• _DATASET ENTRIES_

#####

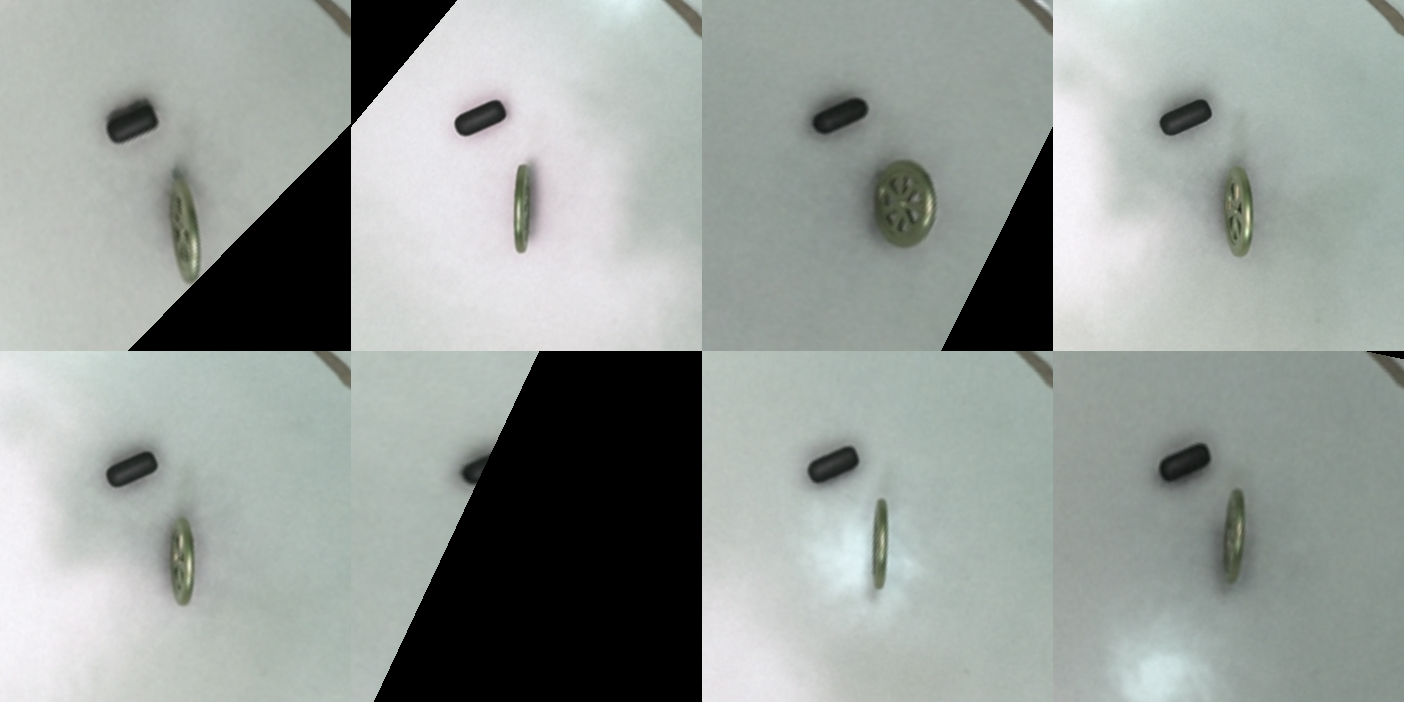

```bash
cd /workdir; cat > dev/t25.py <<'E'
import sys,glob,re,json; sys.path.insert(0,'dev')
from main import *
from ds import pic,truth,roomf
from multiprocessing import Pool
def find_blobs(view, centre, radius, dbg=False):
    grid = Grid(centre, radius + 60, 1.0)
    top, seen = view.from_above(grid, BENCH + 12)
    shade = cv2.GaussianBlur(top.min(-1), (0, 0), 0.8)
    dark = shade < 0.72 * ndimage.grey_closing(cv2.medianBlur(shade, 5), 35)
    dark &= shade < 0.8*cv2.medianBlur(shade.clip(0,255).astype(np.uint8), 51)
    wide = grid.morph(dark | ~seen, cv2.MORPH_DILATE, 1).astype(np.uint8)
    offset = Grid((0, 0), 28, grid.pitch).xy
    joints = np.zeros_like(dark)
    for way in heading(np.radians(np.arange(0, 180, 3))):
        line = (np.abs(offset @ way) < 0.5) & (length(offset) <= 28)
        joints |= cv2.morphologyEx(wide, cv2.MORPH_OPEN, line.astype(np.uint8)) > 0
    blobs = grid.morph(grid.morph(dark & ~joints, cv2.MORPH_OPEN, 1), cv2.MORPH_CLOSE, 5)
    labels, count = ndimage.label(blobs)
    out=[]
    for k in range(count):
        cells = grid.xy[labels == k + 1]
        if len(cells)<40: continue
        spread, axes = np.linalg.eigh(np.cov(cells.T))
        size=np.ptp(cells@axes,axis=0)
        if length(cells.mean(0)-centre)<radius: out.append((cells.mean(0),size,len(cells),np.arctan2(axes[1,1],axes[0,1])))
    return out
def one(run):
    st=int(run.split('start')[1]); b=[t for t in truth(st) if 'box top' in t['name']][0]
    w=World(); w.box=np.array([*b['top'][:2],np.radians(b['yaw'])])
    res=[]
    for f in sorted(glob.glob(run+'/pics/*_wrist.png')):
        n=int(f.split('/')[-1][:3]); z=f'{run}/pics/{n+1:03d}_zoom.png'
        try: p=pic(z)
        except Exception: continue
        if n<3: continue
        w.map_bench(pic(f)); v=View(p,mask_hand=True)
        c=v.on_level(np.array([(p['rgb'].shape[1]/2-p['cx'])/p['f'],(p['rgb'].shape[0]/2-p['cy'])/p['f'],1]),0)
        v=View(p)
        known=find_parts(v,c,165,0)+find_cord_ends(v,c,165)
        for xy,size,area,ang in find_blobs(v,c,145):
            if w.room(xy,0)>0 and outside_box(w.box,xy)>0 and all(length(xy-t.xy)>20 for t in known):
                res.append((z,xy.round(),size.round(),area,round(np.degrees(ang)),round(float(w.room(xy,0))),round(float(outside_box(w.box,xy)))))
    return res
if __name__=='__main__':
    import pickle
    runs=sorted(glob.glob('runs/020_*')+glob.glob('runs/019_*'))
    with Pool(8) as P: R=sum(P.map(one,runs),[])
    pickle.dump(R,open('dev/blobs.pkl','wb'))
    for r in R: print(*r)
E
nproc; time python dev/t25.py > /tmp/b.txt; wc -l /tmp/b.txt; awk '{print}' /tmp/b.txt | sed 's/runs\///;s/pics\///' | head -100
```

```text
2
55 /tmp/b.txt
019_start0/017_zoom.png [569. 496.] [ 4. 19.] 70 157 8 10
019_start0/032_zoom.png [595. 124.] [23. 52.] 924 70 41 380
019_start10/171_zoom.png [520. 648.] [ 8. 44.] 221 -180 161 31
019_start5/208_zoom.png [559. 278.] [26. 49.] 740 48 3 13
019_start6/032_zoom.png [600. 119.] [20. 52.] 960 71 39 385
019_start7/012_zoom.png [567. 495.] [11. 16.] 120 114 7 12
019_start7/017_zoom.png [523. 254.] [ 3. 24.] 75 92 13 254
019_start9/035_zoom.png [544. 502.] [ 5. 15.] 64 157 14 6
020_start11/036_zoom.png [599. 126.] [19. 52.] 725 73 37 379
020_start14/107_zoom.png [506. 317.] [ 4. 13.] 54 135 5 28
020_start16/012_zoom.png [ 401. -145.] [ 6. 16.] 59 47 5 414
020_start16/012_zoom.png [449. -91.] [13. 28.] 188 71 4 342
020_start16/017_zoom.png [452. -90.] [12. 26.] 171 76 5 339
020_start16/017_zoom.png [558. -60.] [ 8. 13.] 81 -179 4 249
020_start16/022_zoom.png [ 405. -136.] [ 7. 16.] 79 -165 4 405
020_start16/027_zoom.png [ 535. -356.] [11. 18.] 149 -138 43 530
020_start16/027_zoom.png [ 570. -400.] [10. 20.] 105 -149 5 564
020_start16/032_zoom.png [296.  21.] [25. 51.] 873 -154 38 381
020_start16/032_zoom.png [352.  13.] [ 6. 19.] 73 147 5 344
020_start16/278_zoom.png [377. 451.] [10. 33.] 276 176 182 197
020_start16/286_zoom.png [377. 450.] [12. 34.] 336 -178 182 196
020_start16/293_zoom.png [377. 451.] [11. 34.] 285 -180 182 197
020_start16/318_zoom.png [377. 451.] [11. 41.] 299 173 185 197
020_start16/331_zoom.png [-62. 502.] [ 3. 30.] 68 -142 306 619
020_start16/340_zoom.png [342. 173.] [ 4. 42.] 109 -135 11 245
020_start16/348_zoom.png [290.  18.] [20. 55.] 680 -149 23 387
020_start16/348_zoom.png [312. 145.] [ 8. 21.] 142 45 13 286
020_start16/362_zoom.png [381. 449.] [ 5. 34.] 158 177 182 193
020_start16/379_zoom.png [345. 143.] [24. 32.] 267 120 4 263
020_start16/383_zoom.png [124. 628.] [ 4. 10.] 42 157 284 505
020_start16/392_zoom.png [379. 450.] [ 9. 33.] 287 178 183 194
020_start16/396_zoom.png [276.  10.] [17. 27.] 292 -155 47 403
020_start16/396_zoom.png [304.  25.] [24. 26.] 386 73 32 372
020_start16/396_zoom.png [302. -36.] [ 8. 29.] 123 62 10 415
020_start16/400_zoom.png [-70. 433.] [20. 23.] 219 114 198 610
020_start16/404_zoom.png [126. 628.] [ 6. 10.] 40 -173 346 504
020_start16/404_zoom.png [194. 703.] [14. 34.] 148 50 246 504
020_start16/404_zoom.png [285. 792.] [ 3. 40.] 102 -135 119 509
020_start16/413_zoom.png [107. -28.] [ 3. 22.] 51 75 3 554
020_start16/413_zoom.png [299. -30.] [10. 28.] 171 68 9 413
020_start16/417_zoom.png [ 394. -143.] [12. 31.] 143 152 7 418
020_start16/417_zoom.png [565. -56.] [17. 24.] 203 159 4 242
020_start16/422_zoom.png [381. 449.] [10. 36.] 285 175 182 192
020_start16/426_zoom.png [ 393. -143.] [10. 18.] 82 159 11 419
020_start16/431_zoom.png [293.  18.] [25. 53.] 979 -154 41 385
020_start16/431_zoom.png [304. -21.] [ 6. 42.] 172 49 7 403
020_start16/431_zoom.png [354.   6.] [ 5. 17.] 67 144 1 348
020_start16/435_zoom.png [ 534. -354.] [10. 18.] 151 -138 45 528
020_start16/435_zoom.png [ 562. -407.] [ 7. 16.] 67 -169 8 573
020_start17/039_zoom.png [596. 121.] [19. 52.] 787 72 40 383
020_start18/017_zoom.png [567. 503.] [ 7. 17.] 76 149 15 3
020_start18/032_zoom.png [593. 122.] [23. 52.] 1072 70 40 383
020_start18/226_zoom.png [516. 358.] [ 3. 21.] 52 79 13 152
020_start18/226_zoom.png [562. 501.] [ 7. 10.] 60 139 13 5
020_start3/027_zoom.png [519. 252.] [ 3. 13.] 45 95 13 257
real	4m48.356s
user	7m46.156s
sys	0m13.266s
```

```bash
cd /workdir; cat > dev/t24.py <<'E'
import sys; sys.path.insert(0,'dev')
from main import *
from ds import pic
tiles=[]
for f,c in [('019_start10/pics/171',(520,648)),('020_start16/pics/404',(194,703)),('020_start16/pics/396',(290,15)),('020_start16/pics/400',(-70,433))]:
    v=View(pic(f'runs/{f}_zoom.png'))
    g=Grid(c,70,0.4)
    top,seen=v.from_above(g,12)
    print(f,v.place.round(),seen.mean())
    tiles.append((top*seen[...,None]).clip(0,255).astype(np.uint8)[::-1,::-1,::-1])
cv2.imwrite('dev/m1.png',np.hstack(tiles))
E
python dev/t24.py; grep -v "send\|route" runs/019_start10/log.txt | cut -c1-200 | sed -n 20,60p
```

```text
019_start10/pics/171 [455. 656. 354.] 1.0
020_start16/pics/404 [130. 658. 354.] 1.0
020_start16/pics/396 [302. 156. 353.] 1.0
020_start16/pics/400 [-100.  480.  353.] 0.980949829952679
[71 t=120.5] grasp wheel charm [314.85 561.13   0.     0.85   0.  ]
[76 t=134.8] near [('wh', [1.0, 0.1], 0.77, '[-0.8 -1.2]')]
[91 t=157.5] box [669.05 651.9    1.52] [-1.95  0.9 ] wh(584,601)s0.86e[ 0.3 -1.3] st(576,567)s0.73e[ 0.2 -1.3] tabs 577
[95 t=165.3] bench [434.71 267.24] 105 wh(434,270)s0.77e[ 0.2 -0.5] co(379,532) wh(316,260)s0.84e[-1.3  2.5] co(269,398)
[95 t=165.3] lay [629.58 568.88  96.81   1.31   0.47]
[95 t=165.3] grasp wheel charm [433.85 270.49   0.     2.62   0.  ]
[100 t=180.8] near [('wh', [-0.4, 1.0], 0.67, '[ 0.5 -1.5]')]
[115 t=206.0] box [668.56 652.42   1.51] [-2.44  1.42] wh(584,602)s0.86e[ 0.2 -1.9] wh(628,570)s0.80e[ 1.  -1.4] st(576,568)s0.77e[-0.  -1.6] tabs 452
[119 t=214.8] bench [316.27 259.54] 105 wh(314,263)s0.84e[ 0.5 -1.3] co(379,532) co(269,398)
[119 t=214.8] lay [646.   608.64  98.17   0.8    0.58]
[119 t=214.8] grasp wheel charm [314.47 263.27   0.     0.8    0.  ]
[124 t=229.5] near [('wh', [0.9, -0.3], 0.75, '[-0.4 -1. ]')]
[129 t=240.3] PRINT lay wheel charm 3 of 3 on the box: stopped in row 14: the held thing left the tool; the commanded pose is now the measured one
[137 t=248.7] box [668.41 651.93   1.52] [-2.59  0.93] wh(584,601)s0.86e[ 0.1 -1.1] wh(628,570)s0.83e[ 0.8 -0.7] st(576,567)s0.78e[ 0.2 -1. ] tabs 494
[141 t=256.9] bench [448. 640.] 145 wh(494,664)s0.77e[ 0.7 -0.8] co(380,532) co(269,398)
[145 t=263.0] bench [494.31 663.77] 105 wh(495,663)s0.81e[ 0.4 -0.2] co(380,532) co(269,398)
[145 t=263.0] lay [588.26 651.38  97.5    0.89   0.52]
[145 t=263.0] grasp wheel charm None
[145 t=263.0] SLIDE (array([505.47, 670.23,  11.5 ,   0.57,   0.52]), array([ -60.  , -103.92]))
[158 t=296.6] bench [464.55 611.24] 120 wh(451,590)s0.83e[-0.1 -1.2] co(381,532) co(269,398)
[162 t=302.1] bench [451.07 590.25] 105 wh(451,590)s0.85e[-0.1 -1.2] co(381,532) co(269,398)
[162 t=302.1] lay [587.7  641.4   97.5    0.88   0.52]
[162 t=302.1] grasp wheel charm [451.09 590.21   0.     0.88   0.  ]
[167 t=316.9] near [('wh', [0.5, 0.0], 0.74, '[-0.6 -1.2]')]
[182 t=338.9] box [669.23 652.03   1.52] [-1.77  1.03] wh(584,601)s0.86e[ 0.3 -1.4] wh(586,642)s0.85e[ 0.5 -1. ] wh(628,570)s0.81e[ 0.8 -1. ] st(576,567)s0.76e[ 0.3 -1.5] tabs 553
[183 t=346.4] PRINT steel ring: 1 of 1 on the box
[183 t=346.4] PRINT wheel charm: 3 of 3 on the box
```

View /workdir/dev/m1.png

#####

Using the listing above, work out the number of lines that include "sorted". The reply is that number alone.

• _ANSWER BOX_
2